The idea is that user needs to be authenticated on passport.com to use website.com & api.com. From the OAuth2.0 standpoint you could say that user authorizes website.com & api.com to use his info on passport.com. So authentication cookie exists only for passport.com domain and is not sent anywhere else(to website.com or api.com). This is according to the Same Origin Policy.

So more detailed description of OAuth2.0 implementation in your case would be:

  1. User wants(or have to) to be authenticated on website.com. Request to the passport.com is performed(with specified REDIRECT_URL on website.com where to return later): passport.com/auth/?redirectTo=REDIRECT_URL

    If user is not authenticated on passport.com(there is no Auth cookie there) then login page of passport.com is displayed to him. When authenticated, new AUTHORIZATION_CODE is saved on passport.com(in database) for that user.

  2. After authentication on passport.com(or if user already was authenticated there) passport.com redirects user back to REDIRECT_URL with AUTHORIZATION_CODE in querystring: {REDIRECT_URL}?code=AUTHORIZATION_CODE

  3. Website.com uses this AUTHORIZATION_CODE to request ACCESS_TOKEN from passport.com: passport.com/token/?code=AUTHORIZATION_CODE

  4. Having ACCESS_TOKEN, website.com could use it to request information about user from passport.com. Plus you could pass this ACCESS_TOKEN to api.com when requesting something from api.com. api.com could check user's identity against passport.com to check if he has enough permissions. Is it safe to pass ACCESS_TOKEN to api.com? You need to provide some sort of key to api.com anyway(if api.com is not a public api), so using this approach at least ACCESS_TOKEN is not a static one: it has lifetime, and it's user-based.

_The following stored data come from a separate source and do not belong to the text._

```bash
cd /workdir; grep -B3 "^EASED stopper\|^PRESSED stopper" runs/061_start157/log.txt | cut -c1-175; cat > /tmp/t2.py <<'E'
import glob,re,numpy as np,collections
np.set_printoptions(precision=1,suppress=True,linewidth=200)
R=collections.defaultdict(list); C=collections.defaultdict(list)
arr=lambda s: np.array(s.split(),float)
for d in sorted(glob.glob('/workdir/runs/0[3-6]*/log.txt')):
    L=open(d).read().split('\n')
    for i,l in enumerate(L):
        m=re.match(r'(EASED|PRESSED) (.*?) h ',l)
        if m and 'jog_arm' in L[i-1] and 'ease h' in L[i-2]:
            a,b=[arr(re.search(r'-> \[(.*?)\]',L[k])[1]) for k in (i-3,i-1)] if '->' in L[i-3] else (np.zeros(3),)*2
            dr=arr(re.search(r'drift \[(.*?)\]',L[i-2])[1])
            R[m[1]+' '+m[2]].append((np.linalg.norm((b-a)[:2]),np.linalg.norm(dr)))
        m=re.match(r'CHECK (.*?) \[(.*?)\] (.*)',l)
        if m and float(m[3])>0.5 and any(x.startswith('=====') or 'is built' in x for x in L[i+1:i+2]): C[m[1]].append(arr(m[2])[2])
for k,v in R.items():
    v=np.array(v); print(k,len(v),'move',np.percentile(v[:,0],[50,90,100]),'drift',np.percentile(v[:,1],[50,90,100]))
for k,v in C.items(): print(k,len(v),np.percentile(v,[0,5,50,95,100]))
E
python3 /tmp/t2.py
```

Again, it's very simplified OAuth2.0 example without secret keys, scopes, access grants and few other details.

Upvotes: 0

Timothy Ha
Timothy Ha

Reputation: 399

I think something like this can be done

1) User logs in at website.com, website.com will create a temporary token T for future API usage

2) Whenever some data is required from api.com, website will request that data and send token T in the request api.com/getdata/params=...&token=T

This request is better done with SSL to protect the token.

Please also check http://en.wikipedia.org/wiki/Cross-origin_resource_sharing - not all browsers will let you request data from another domain from Javascript.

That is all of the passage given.